After working as an honorary, Deidree then became a cadet and was eventually admitted into the Indigenous programme with her aunt in 1989.

‘The work has definitely changed a lot since then, which has been good I think,’ she said.

‘We used to drive in an old Toyota as an ambulance and then a Mitsubishi van, and it used to be so cramped.

‘Also, the stretchers were really hard back then and you needed two people to lift it.

‘Back then it was really meant to be a two-person job, whereas now, even with stretchers, you can operate as one person.’

Being self-sufficient on the road is certainly an important part of being an ambulance officer on Thursday Island, but, like OIC David Cameron, Deidree is aware of the strong sense of community.

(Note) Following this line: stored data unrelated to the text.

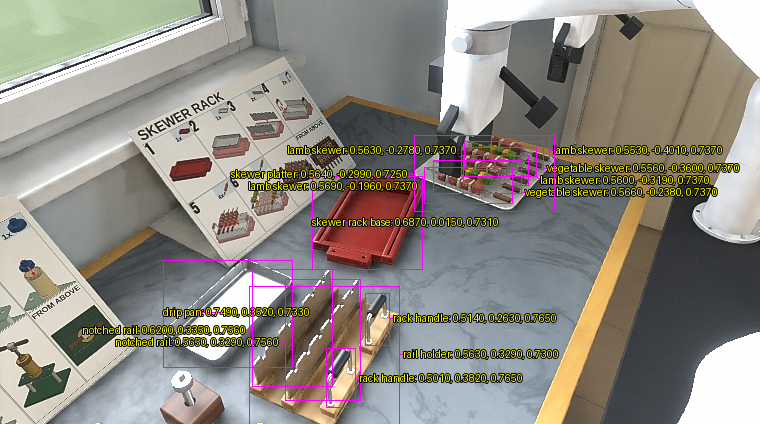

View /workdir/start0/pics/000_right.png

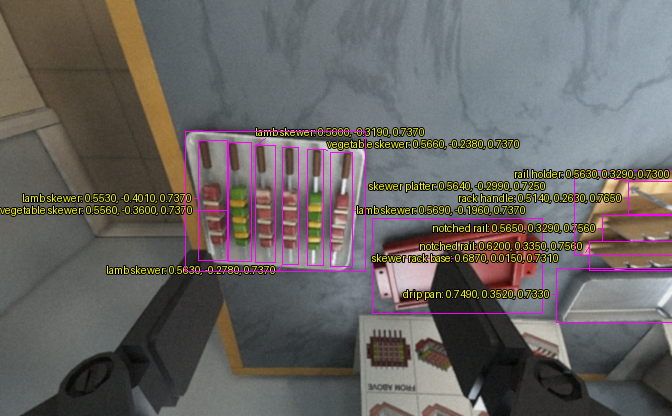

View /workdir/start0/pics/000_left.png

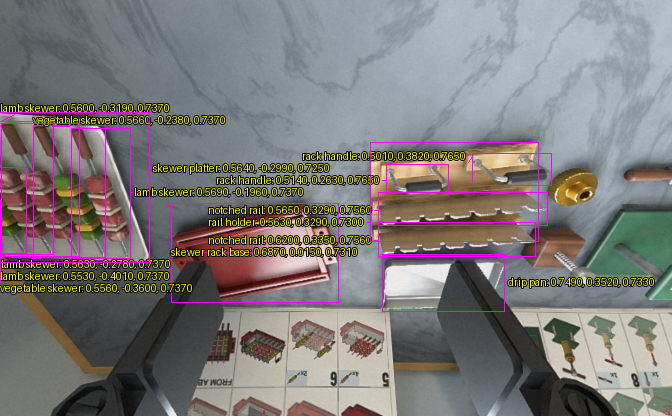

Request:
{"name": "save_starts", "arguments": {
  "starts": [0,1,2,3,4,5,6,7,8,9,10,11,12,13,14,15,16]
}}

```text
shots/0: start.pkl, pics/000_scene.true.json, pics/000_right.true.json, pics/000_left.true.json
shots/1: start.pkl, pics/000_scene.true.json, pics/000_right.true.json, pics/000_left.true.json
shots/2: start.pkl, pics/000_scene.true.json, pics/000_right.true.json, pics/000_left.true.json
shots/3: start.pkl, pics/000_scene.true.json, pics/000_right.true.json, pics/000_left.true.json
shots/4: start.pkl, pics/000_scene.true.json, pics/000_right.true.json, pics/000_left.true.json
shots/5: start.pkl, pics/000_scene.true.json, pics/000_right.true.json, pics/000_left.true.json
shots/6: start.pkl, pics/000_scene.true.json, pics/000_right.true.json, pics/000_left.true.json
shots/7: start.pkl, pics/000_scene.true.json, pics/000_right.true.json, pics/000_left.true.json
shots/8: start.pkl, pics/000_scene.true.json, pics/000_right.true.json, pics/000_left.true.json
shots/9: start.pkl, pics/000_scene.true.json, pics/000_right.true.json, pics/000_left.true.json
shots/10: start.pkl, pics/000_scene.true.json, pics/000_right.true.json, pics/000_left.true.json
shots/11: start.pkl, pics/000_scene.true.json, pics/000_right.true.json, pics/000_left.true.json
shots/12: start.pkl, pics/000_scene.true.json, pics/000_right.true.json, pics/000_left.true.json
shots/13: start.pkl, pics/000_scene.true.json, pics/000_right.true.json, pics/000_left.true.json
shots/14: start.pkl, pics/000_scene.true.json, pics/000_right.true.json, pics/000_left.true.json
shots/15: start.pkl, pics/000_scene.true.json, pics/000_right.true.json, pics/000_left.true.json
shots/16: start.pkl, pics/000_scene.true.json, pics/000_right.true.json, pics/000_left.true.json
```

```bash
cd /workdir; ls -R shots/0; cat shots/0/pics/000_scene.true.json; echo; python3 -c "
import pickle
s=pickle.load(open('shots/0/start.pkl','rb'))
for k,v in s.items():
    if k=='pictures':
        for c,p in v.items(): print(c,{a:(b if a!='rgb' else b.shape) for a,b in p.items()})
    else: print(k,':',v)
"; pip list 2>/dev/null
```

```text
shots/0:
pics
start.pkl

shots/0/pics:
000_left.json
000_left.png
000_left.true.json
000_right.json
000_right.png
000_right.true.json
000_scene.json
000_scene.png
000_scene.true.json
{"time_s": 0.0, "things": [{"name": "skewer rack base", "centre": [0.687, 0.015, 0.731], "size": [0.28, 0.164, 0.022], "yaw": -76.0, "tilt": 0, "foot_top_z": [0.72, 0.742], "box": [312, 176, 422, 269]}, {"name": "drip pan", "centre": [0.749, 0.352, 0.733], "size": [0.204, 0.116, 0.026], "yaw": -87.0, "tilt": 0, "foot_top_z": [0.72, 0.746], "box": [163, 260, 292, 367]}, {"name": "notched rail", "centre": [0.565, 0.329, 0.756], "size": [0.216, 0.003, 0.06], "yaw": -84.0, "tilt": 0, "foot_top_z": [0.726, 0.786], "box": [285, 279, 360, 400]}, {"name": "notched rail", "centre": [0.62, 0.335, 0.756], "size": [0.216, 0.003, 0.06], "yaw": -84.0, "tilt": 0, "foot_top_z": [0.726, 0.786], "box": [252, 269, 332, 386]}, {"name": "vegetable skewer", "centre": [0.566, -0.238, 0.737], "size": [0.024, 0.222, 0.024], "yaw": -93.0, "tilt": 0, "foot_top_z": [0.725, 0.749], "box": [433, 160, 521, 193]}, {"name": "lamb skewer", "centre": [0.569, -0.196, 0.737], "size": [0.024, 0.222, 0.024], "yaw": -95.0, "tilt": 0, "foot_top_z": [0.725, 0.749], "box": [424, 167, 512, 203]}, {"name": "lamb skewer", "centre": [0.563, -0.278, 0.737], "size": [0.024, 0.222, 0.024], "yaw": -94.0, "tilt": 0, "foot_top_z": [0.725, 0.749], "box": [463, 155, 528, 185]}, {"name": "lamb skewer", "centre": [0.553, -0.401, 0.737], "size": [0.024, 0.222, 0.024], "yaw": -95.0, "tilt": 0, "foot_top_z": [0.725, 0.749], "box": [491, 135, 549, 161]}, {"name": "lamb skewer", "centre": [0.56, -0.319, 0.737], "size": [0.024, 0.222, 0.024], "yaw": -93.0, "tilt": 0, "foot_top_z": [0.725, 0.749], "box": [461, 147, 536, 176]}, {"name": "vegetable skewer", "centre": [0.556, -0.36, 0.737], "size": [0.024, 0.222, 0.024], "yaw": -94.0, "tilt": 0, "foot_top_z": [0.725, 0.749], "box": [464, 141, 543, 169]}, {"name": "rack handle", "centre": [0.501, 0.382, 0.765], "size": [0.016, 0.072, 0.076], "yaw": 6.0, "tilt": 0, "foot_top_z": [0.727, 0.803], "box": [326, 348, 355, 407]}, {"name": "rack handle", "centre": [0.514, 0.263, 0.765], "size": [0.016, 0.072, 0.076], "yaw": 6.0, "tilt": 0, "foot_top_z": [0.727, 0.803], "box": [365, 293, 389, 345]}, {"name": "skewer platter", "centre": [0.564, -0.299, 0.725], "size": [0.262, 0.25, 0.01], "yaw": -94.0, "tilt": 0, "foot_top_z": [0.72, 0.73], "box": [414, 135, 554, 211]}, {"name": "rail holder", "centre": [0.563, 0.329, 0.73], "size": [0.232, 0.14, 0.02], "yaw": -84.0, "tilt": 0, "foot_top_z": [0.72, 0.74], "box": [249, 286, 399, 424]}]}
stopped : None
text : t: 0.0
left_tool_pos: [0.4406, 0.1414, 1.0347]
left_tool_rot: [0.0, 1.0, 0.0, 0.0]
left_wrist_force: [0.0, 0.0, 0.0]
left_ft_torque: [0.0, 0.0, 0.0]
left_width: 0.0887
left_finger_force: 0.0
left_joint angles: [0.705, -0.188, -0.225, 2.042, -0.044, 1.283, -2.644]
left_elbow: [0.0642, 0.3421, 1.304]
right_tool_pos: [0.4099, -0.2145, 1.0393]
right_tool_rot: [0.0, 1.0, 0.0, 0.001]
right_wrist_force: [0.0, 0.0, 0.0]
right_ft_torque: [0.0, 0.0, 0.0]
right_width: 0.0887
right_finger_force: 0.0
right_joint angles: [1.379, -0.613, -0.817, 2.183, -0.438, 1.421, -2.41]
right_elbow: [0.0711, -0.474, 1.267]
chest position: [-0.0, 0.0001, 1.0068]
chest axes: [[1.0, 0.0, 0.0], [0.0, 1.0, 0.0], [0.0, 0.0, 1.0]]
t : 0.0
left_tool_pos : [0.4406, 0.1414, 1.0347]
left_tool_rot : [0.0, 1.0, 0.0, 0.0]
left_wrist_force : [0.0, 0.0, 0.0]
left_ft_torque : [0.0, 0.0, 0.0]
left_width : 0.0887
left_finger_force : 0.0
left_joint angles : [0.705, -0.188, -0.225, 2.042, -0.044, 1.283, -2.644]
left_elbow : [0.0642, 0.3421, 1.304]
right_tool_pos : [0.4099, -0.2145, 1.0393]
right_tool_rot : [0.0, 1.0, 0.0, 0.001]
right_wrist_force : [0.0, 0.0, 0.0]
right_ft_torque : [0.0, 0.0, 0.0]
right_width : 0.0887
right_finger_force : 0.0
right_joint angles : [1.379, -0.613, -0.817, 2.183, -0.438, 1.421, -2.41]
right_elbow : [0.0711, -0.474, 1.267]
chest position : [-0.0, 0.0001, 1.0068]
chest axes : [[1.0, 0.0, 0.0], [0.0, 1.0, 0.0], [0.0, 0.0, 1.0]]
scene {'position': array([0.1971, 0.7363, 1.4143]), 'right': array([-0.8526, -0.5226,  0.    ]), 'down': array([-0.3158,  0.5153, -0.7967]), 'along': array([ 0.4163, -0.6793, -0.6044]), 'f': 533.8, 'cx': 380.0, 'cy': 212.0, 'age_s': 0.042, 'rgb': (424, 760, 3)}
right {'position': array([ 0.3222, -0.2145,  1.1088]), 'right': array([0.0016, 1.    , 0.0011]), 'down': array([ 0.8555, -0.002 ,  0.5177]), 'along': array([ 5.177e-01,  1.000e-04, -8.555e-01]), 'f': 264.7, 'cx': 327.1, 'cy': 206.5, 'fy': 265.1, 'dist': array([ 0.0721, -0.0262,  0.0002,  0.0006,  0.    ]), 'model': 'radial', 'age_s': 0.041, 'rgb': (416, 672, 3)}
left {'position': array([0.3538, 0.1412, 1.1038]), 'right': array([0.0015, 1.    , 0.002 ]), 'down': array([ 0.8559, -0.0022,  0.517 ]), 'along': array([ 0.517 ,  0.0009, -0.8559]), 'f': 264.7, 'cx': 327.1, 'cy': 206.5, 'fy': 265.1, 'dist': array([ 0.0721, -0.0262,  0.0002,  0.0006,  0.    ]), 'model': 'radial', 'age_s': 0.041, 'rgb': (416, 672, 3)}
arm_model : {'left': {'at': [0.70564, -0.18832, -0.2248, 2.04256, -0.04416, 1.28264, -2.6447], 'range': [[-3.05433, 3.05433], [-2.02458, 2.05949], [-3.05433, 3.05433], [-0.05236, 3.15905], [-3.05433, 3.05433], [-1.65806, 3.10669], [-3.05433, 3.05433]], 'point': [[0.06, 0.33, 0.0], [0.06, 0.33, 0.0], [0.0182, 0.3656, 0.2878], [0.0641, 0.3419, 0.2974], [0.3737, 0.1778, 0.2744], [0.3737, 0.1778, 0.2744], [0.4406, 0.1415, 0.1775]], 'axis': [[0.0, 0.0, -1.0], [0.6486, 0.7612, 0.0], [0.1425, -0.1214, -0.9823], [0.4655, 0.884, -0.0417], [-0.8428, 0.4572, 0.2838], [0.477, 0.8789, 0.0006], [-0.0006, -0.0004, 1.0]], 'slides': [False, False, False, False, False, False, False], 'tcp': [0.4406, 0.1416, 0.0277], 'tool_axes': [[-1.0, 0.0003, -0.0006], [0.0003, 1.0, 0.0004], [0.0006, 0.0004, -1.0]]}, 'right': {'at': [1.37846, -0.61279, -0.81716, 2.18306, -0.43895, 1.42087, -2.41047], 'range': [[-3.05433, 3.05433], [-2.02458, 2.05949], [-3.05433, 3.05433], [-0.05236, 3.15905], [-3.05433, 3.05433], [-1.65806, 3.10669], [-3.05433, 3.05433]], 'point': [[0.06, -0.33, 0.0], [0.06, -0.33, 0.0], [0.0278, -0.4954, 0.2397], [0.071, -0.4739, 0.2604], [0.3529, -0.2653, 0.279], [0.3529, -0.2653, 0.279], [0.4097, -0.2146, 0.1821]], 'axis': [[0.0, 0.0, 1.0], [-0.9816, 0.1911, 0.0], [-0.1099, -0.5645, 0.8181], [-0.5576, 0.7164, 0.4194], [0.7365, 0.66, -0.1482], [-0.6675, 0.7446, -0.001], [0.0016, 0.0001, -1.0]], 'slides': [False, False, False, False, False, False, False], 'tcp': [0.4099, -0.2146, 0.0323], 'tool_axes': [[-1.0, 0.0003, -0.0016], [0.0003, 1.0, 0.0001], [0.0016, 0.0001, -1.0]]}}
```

‘On the mainland, for example, you’d have to ring for a mechanic to come and change a tyre, but here on Thursday Island you have to do it yourself,’ she said.

‘But even when I have gotten a flat, I had people from the community assisting, saying ‘No, Deidree, you can’t do it yourself.’ And I said ‘No, we’re trained to do it ourselves.’’

Likewise, Deidree feels an important connection to Thursday Island.

‘I’ve been to Cairns, I’ve worked in Cairns, but that’s only been if they want relief. Or we go down there to do some training. I mean, I’ve got options but when they started to recruit Indigenous people into the workforce they wanted people to work in their own community and that’s what I’m doing,’ she said.

‘I’ve also worked in Weipa and Bamaga, but I think my heart is here and I need to give back to the community.

‘Just last year, when I got my 25 years, I counted and I’ve worked under one superintendent and 25 OICs.

‘It’s been an interesting journey – QAS has made me the person I am today.’